One good trick is to ask yourself whether in your previous job you ever found yourself saying "Why doesn't someone make x? If someone made x we'd buy it in a second." If you can think of any x people said that about, then you have an idea. You know there's demand, and people don't say that about things that are impossible to build.
Did you discover any needs while working on your idea? Several well-known startups began this way. Hotmail began as something its founders wrote to talk about their previous startup idea while they were working at their day jobs.

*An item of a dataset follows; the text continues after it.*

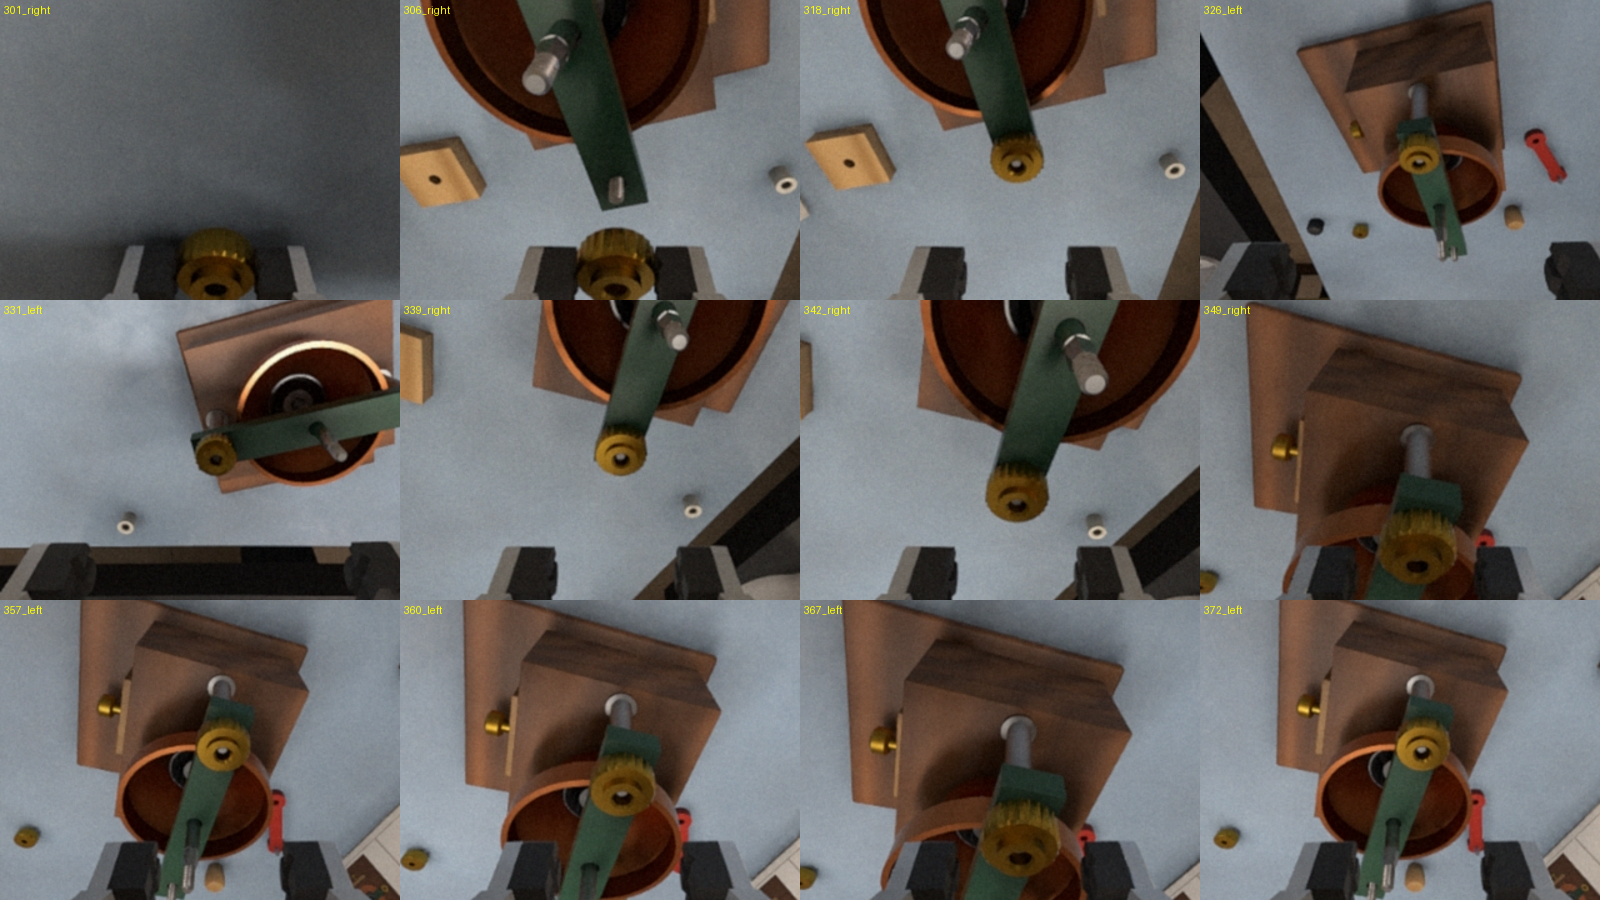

The next best thing to an unmet need of your own is an unmet need of someone else. Try talking to everyone around you and let the conversation get general and don't try too hard to find startup ideas. You're just looking for something to spark a thought. Maybe you'll notice a problem they didn't consciously realize they had, because you know how to solve it.
One way to ensure you do a good job solving other people's problems is to think of them as your own.
A good trick for bypassing the schlep and to some extent the unattractive filter is to ask what you wish someone else would build, so that you could use it.
Similarly, since most successful startups generally ride some wave bigger than themselves, it could be a good trick to look for waves and ask how one could benefit from them.
But talking about looking explicitly for waves makes it clear that such recipes are plan B for getting startup ideas. Looking for waves is an essential way to simulate the organic method. If you're at the leading edge of some rapidly changing field, you don't have to look for waves; you are the wave itself.
The best approach is more indirect: if you have the right sort of background, good startup ideas will seem obvious to you. However, it takes time to come across situations where you notice something missing. And often these gaps won't seem to be ideas for companies, just things that would be interesting to build. Which is why it's good to have the time to build things just because they're interesting.
Live in the future and build what seems interesting. Strange as it sounds, that's the real recipe.